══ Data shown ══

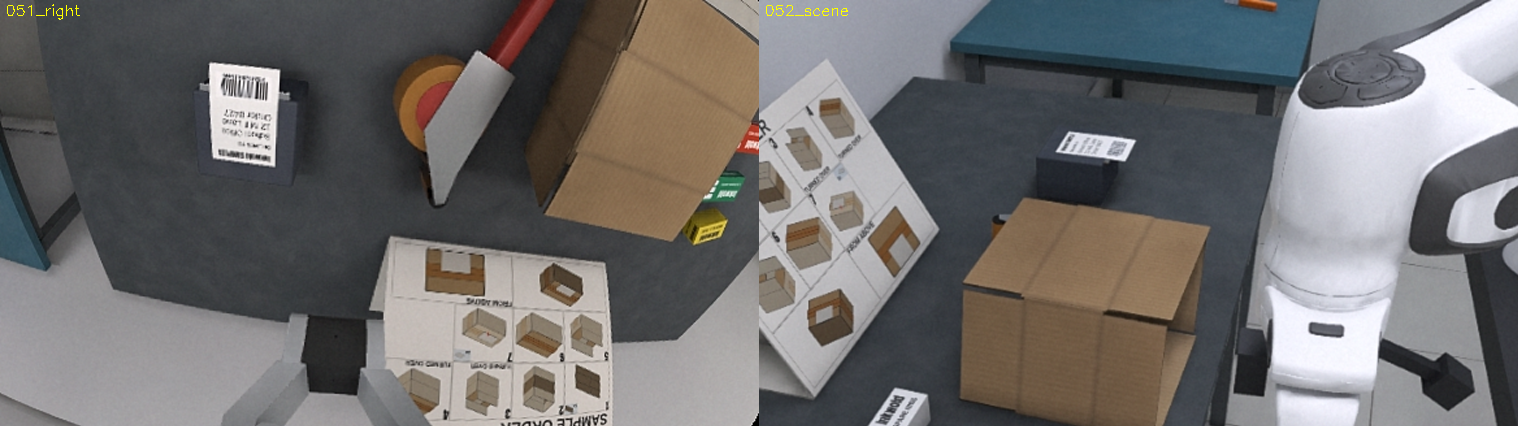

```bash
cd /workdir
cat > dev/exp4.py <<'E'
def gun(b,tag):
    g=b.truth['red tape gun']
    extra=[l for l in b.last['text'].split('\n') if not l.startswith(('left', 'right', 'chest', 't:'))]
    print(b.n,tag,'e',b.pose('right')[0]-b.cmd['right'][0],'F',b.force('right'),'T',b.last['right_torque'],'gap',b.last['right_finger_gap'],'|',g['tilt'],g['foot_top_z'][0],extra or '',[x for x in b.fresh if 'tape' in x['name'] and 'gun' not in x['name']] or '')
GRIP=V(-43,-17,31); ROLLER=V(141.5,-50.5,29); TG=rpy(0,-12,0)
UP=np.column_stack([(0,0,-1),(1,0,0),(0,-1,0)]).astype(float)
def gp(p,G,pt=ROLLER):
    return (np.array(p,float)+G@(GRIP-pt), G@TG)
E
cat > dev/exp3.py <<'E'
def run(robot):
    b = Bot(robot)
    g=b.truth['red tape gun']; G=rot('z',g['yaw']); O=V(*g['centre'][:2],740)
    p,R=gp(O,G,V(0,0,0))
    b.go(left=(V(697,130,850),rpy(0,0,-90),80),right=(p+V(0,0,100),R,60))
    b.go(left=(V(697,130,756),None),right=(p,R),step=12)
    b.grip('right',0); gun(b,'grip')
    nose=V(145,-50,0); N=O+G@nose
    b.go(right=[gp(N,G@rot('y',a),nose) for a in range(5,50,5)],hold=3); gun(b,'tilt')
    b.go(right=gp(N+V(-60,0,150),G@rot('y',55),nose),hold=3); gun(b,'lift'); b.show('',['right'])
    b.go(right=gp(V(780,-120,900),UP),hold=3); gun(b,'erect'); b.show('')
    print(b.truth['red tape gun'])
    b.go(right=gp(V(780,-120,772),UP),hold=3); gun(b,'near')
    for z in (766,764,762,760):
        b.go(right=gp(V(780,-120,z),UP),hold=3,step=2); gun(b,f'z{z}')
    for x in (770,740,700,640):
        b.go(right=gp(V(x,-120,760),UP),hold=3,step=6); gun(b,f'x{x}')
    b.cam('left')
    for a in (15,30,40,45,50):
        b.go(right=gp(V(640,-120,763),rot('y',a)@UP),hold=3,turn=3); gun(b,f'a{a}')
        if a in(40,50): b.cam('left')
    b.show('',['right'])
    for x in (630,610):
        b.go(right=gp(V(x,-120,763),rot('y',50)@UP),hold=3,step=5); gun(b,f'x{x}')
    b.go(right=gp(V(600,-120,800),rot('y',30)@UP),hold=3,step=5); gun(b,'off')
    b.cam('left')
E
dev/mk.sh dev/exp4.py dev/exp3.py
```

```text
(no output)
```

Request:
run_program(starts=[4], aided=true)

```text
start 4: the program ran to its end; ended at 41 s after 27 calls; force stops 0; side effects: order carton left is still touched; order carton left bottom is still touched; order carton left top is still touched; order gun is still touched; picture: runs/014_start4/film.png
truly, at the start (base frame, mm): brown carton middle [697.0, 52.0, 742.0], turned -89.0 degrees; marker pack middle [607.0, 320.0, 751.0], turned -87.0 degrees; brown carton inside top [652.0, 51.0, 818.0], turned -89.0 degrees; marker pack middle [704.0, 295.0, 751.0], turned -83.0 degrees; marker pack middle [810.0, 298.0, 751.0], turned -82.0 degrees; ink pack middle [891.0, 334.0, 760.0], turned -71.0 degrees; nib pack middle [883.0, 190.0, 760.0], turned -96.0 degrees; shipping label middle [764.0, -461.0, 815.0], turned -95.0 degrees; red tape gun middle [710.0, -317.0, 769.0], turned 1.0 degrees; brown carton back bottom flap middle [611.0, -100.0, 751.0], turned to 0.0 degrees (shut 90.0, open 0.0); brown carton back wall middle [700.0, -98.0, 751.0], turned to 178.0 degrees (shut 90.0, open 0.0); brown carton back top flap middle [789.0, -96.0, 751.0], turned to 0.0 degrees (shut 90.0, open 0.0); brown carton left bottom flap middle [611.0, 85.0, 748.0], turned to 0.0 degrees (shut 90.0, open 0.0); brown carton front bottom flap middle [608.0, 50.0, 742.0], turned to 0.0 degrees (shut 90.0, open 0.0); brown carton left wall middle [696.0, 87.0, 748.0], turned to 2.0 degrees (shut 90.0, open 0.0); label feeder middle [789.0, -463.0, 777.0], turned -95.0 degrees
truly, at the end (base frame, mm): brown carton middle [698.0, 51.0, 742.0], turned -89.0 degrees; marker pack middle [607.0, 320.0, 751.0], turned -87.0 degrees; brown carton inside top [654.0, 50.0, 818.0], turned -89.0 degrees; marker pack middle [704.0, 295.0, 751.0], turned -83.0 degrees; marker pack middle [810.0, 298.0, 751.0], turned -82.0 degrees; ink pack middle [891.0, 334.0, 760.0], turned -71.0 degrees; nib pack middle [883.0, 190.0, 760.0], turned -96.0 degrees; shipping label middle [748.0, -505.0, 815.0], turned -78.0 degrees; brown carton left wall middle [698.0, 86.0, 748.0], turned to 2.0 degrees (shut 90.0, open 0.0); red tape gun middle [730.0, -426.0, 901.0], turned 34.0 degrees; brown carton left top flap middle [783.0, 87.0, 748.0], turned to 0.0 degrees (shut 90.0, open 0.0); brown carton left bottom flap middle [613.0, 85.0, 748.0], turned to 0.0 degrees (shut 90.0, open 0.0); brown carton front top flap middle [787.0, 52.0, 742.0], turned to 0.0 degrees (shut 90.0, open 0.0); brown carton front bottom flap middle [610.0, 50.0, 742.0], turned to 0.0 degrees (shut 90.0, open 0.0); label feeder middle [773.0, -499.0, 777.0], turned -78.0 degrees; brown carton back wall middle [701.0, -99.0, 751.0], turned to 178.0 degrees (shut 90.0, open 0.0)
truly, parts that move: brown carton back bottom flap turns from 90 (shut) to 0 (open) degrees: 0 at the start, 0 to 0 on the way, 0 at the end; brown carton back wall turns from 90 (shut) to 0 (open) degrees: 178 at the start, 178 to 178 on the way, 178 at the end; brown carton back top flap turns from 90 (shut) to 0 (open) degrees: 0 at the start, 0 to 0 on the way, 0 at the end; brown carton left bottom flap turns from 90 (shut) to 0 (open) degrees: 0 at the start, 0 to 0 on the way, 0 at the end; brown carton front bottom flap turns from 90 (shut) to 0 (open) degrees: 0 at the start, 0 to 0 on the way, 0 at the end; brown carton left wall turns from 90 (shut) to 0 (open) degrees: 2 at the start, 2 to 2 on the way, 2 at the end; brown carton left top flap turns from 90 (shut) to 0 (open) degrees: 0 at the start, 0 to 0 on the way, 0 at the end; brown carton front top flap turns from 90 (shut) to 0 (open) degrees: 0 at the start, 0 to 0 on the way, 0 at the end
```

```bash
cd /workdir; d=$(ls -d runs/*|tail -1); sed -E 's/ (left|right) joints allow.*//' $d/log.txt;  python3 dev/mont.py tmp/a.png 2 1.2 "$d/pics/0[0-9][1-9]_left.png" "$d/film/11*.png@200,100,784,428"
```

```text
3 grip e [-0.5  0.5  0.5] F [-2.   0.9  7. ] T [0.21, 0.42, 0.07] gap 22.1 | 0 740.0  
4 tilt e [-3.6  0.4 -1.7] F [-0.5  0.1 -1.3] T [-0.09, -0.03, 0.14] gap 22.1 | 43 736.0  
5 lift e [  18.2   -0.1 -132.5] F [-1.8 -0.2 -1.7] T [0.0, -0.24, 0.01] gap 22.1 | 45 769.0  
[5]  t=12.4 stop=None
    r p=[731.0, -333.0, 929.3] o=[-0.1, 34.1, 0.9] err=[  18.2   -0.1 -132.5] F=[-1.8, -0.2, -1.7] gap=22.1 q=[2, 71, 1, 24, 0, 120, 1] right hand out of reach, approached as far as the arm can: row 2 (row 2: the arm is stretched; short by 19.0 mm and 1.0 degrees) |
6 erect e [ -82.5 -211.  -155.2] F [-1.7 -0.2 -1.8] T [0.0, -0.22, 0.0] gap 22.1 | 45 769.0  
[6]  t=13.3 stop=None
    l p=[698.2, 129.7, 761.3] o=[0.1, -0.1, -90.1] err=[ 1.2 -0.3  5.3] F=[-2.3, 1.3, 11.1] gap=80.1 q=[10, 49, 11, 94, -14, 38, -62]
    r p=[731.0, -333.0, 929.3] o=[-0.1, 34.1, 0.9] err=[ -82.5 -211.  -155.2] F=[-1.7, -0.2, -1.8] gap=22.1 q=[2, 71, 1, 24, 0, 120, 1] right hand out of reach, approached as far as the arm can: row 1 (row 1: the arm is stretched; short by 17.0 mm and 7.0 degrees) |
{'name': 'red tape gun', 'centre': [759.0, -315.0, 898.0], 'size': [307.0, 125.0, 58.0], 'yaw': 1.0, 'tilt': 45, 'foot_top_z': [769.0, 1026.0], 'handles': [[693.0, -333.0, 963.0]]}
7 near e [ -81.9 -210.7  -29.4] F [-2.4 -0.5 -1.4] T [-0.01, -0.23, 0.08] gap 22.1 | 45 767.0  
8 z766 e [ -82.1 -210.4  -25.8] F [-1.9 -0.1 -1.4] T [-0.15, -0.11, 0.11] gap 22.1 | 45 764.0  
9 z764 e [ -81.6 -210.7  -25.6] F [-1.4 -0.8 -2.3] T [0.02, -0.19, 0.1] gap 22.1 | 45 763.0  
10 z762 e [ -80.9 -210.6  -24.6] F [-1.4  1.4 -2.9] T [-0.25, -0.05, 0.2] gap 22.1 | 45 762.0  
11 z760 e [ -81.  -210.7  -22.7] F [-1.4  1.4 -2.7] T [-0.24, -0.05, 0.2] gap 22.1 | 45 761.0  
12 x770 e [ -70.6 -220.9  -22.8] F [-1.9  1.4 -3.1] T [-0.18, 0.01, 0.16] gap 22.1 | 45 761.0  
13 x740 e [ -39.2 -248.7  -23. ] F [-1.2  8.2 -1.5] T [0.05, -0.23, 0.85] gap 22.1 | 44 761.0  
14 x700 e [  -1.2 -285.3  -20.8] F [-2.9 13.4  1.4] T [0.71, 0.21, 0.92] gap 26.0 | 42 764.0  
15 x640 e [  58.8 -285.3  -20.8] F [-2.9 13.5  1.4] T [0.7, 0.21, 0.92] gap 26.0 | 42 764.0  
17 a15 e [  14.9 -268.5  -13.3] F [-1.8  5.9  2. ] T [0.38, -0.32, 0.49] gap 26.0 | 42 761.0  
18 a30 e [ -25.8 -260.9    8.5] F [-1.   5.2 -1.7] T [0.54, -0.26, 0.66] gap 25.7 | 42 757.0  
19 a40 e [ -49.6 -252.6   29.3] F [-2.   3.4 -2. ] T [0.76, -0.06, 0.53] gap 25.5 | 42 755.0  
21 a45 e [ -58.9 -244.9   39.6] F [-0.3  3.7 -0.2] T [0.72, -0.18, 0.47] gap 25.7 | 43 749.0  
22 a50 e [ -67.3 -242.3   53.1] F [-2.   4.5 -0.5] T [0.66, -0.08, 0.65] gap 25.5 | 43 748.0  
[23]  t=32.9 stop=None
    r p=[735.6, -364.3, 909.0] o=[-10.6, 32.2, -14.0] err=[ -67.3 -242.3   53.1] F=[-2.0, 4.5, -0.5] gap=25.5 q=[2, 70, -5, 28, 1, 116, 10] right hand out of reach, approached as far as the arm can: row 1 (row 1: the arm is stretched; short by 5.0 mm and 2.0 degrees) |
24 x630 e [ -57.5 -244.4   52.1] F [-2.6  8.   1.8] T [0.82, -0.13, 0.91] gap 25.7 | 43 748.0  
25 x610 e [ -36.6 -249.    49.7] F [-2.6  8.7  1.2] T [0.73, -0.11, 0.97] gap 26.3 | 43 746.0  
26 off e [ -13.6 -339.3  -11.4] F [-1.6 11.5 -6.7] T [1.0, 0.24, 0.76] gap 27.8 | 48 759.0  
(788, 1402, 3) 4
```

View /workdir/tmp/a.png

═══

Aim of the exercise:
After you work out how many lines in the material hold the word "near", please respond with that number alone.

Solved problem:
2